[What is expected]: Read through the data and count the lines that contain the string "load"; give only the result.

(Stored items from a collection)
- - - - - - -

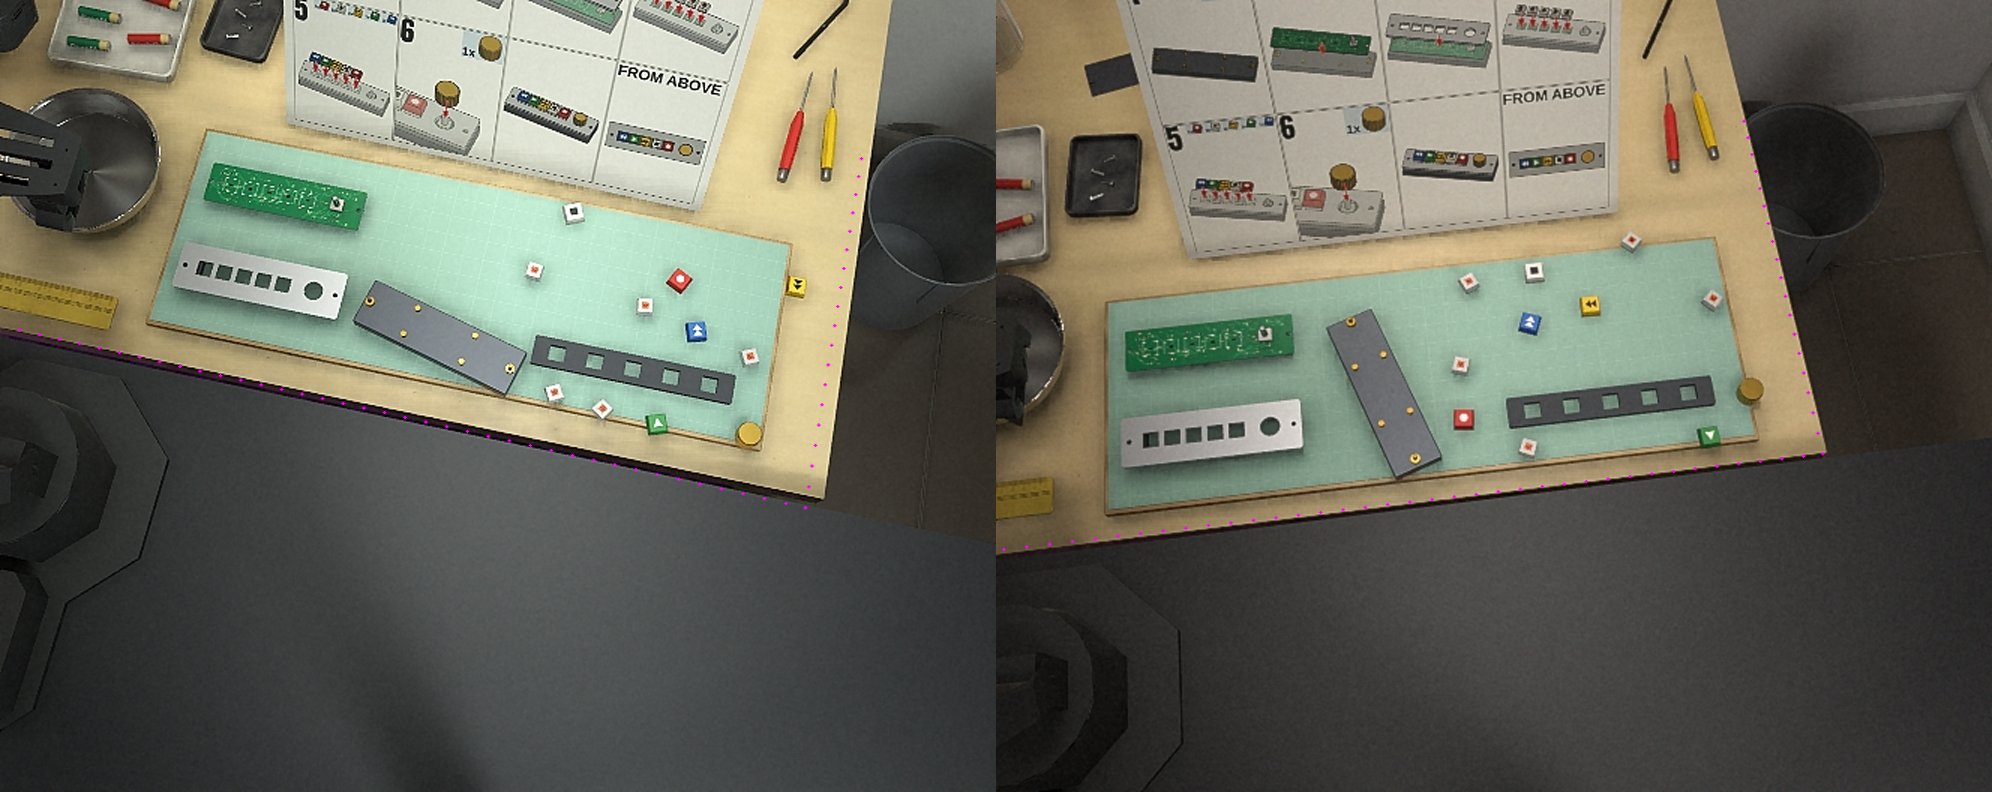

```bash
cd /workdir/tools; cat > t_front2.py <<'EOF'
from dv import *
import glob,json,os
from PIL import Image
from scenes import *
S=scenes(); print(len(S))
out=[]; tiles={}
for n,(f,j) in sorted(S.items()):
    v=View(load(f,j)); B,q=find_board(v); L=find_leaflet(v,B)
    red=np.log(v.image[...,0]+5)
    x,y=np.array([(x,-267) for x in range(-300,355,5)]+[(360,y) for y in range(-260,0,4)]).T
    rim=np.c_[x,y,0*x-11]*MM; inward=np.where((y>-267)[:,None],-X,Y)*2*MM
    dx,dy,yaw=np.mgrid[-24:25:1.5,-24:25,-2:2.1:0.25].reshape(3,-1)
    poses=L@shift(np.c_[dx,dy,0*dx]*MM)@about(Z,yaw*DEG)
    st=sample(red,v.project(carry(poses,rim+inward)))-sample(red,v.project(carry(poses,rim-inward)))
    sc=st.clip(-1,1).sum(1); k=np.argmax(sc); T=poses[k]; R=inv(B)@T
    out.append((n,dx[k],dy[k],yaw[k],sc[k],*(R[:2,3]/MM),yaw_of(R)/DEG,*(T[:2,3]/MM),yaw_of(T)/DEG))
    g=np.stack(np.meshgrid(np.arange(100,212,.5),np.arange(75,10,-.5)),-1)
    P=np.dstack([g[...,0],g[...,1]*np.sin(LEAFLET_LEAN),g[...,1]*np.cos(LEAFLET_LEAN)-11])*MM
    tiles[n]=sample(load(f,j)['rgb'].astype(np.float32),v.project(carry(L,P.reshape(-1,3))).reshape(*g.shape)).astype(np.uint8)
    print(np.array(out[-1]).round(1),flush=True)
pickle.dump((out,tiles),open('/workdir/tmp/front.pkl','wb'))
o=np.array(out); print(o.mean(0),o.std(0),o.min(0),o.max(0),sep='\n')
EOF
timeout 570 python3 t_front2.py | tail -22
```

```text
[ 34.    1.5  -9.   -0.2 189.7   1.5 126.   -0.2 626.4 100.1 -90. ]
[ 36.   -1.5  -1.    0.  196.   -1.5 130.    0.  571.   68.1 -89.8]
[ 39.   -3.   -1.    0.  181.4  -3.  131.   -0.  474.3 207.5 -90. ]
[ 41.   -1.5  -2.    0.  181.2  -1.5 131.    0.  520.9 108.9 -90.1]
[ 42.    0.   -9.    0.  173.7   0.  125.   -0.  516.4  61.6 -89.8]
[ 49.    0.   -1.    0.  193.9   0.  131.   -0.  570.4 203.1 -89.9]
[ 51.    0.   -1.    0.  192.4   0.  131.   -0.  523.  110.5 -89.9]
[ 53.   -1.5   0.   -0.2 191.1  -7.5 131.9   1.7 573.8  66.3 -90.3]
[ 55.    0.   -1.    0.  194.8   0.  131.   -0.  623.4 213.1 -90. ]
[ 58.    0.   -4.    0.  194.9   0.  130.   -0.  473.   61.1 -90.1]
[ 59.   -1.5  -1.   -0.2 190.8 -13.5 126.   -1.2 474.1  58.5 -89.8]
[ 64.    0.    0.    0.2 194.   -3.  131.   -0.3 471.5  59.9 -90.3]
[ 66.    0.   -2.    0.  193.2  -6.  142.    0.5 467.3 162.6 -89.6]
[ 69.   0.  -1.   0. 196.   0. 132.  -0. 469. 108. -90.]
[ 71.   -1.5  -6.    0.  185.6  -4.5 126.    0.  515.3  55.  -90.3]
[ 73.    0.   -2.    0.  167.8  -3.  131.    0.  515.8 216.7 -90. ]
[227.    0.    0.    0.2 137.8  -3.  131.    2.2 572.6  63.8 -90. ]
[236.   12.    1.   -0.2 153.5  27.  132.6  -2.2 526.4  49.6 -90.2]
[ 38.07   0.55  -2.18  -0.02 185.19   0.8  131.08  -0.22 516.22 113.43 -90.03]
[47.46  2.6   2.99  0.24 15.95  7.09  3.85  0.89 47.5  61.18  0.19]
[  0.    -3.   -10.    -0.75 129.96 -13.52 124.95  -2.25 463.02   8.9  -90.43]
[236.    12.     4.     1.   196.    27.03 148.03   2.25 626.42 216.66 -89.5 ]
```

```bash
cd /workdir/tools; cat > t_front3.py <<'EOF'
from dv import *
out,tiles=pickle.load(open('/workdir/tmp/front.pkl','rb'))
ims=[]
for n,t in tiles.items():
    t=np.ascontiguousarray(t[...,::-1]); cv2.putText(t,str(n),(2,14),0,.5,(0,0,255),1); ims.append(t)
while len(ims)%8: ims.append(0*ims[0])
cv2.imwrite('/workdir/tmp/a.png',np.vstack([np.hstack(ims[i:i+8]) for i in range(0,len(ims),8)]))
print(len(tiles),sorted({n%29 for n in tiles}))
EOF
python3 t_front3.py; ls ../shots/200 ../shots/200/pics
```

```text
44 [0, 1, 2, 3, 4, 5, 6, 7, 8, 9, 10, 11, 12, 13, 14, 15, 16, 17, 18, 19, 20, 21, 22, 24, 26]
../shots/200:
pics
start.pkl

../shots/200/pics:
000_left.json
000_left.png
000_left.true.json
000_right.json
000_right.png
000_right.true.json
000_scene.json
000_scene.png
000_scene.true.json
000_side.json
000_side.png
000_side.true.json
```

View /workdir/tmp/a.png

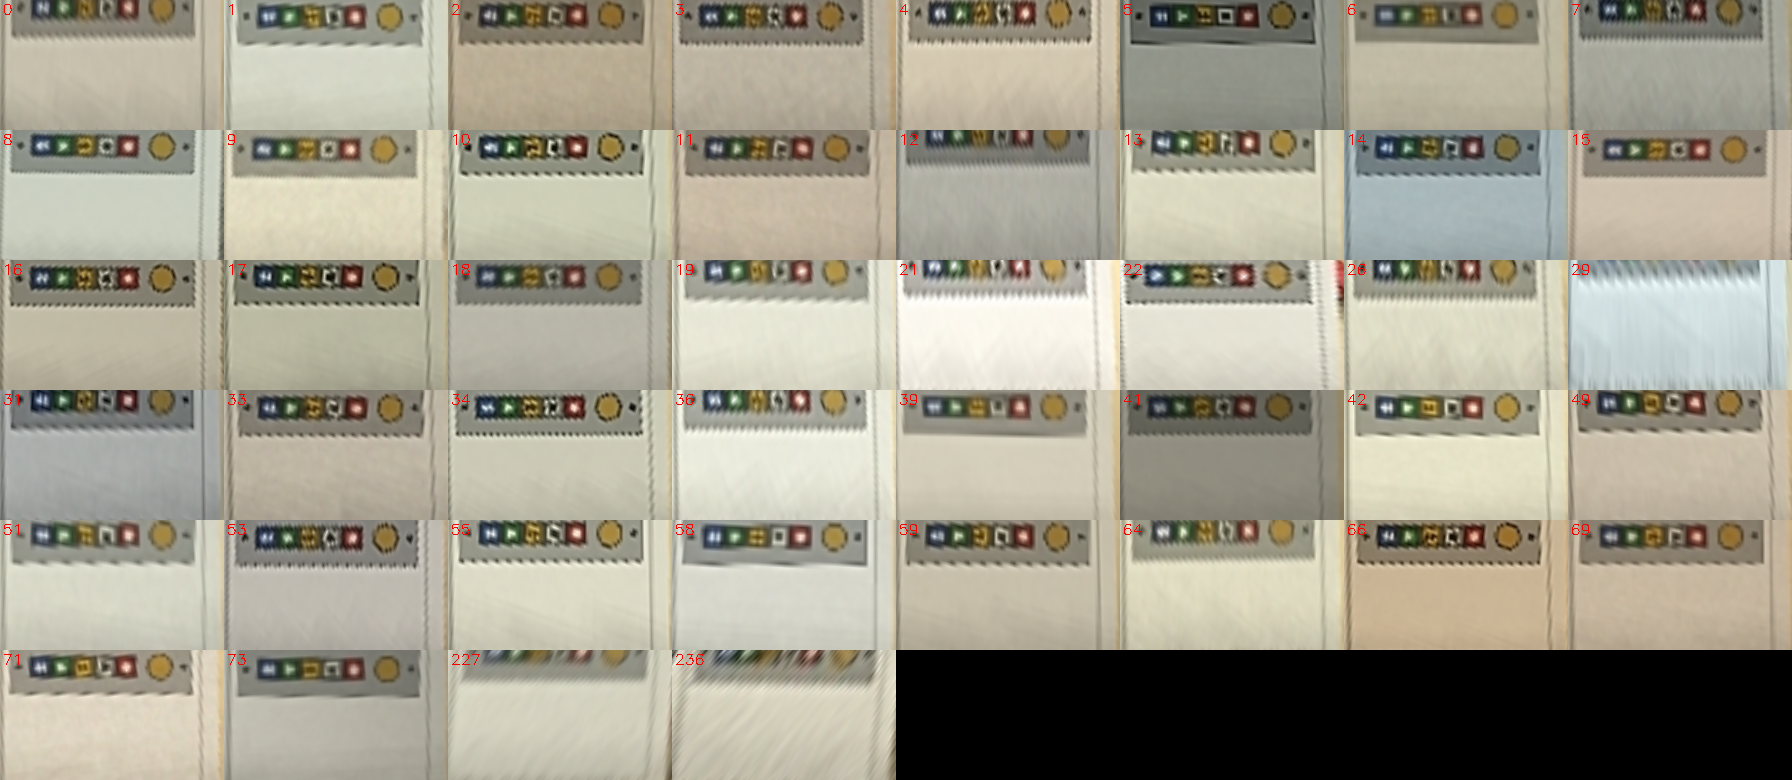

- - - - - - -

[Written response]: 3